I feel as though I've been spending this past semester casting aside eighteen years' worth of presuppositions. i was told who to be, how to act, what to value. and a lot of advice was good advice...i have built a foundation upon good principles, worthy principles...yet i'm not satisfied. b/c i never wrestled with them...challenged them...made SURE they were worth living for. I never made them MY principles. and so now i am conflicted...half of Courtney believes in all of these things in her head, but the other half has problems connecting them to, well, the rest of the world. And assumption is a dangerous thing. Living life blindly is a dangerous thing.

I hate that I was so sheltered as a child. grateful on one level...but I think it does more harm than one may think.

I'm trying to crash my plan. I am destroying the auto-pilot and switching over to manual mode. I hate having the answers (or what I think the answers are) but not really living by it. or challenging them. Why do I believe what I believe? Why do I like what I like? Why don't I know what I like? Why why why why why?

It's okay to question. In fact, people don't question enough.
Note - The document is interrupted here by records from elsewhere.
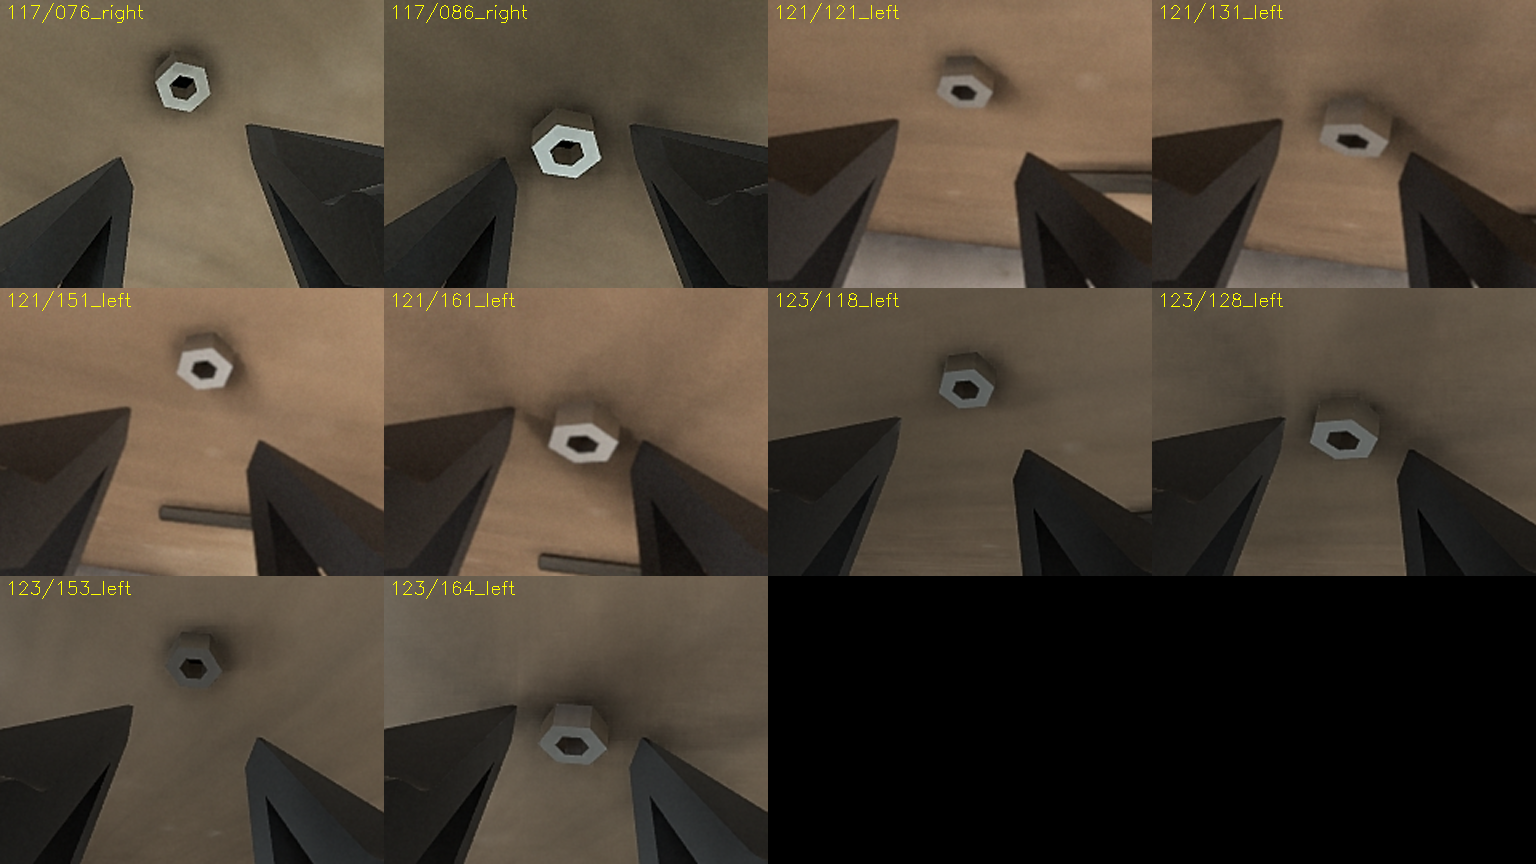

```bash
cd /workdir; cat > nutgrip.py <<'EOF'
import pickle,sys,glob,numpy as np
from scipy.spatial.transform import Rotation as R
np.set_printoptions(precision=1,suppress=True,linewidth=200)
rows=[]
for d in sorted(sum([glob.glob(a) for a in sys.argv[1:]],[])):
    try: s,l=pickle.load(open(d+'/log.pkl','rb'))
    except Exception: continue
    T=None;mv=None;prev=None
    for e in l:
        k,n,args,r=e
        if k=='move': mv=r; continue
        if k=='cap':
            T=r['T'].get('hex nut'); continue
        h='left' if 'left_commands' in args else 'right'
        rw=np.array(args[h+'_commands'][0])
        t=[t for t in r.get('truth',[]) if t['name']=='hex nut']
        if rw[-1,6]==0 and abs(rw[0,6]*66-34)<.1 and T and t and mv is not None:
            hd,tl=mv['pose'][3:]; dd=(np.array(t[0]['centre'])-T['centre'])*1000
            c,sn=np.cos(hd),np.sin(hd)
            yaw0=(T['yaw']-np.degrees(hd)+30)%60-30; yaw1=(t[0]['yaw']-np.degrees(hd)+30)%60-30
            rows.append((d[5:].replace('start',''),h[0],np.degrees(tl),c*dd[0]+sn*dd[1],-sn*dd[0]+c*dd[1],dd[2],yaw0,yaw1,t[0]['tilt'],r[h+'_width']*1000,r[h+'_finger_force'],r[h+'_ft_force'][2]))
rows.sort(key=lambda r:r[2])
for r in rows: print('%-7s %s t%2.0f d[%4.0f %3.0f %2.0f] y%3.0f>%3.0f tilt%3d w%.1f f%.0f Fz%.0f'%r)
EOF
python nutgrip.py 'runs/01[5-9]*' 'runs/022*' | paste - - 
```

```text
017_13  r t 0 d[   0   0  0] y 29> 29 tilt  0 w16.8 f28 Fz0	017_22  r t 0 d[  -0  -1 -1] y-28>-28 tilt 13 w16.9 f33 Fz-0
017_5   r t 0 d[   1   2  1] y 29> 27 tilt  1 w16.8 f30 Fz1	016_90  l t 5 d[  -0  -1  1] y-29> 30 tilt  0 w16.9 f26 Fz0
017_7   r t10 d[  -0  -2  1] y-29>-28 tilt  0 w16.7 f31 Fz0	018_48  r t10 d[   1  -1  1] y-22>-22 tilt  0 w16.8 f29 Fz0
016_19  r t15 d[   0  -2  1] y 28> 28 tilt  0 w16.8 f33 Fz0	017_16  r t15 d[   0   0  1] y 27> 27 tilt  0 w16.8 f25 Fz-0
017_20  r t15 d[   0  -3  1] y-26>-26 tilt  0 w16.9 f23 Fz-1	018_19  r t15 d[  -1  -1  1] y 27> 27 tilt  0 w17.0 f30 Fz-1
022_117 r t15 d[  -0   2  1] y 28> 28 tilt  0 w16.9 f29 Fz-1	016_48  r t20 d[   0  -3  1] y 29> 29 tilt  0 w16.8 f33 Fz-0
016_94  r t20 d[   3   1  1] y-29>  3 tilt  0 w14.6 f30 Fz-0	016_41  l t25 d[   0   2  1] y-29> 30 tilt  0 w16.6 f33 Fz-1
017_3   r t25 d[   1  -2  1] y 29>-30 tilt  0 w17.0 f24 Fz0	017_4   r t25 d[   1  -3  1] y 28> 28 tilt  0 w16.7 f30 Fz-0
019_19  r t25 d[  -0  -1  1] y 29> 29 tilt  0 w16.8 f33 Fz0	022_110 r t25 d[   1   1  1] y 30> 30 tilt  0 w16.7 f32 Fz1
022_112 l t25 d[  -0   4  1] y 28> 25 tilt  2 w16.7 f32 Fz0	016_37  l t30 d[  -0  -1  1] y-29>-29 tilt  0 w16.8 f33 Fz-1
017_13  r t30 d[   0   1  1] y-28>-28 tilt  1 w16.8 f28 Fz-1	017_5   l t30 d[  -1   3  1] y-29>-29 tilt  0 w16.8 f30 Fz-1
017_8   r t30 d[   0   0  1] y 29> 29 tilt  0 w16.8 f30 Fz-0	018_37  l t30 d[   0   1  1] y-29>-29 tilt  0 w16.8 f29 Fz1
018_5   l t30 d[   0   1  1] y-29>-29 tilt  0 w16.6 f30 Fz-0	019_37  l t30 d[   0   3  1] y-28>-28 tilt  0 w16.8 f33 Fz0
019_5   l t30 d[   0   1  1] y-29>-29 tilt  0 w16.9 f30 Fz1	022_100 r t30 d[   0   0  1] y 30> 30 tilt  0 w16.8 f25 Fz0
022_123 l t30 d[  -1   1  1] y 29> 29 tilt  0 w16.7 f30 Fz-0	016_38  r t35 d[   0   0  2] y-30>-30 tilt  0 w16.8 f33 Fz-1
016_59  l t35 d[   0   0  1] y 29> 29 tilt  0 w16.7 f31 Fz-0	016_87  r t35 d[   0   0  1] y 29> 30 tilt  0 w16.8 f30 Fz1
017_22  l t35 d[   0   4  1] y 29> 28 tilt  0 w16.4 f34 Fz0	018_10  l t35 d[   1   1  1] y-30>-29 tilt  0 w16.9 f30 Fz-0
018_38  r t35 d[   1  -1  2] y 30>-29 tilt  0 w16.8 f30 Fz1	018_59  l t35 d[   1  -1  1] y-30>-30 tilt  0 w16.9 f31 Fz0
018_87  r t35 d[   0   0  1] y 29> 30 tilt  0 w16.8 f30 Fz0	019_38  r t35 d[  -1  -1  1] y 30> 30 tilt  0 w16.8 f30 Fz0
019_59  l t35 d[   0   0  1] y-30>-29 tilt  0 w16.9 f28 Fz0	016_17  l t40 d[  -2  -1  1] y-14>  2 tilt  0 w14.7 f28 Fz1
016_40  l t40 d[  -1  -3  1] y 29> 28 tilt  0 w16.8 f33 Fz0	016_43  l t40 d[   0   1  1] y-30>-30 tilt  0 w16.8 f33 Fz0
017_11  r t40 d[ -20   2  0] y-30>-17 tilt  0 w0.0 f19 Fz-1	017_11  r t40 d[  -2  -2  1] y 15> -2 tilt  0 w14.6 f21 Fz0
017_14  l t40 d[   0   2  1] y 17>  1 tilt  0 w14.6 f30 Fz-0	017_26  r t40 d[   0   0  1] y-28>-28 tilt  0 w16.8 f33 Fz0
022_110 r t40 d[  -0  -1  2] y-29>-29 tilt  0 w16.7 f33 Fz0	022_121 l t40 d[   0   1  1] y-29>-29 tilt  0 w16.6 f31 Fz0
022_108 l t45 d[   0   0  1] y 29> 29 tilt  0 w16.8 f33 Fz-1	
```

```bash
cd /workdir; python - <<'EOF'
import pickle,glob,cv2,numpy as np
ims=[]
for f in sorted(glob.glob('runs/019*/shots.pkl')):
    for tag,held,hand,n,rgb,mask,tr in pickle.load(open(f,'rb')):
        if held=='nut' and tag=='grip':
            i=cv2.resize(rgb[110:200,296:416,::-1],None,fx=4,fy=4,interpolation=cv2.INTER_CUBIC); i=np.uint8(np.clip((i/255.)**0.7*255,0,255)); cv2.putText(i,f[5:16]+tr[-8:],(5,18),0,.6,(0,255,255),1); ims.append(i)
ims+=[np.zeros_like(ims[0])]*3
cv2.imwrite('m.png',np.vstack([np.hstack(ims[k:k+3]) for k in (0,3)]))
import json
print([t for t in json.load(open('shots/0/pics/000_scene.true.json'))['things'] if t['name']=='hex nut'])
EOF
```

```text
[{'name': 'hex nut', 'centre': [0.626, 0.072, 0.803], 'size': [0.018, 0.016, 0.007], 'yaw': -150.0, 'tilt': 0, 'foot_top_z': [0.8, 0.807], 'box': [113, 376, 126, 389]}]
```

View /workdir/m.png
I spent this weekend in the woods...with a friend who is overwhelming at ease. eerily at ease. beautifully at ease. with himself, with nature, with his passions and his beliefs. he's not just a list of hobbies and clubs...and he doesn't really rattle off his academic pursuits when asked what he does for fun. there's a deeper root. nature....but not just nature...a union with nature. somewhere in between quiet observation and active participation. no need for words. silence is acceptable.

It is beautiful.

I'd like to spend more time outdoors. i'm not sure why. maybe because i feel i'll find myself...or maybe i feel like i'll forget myself completely and become entranced by something larger than myself. maybe because it scares me shitless, for lack of better terminology. i am stripped naked, fully conscious of myself yet paradoxically oblivious to myself...lost to my surroundings.

I don't want to die without having lived. failed. soared. tried.

I want to live sturdily. I'm not sure how to suck the marrow out of life. i just hope I'll die trying.

2 comments:

Keturah said...

yes, maybe the hardest part of the process is exploring and figuring out what is yours while at the same time sifting through what you've been given, keeping the good and worthy and gracefully setting down what is non-essential.
to shelter or not to shelter? you may think you've been sheltered, but i betcha i can one-up you there. the annoying part is you can't know how your life would have been if you hadn't been sheltered... and i think you probably won't have any trouble adjusting to a proper level in the world. I understand how you wish you had been less sheltered, but isn't a lot easier to become less sheltered than to try to turn oneself back into a socially acceptable and respectful not-too-scarred human being?
i see the deification of nature has been getting to you - it is beautiful, isn't it? (please don't yale yourself in fear, though) i've been feeling the need to get to the mountains myself, lately. There's so much out there to experience that it overloads your curiosity and sparks your creativity. do you think the woods actually taught thoreau, or did he 'learn' what he set out to find? life experience is something that comes with time, and i personally think that asking oneself questions, over the conflict of who one is or one's assumptions about the rest of the world or what is actually real, is a lifelong journey. ok, i just basically upchucked on your blog... thanks for writing! i really enjoyed, and identified with it.

Elizabeth said...

You're right, if you're always living for the future, you're going to miss something, because if you think about it--you'll only EVER be in the present. I've been exploring what that means and how to live by that over the past few months, and I have to say that it's a wonderful state of being. But it takes letting go, which seems to be against some people's nature. It's worth it, because that's how you find that sense of ease and harmony.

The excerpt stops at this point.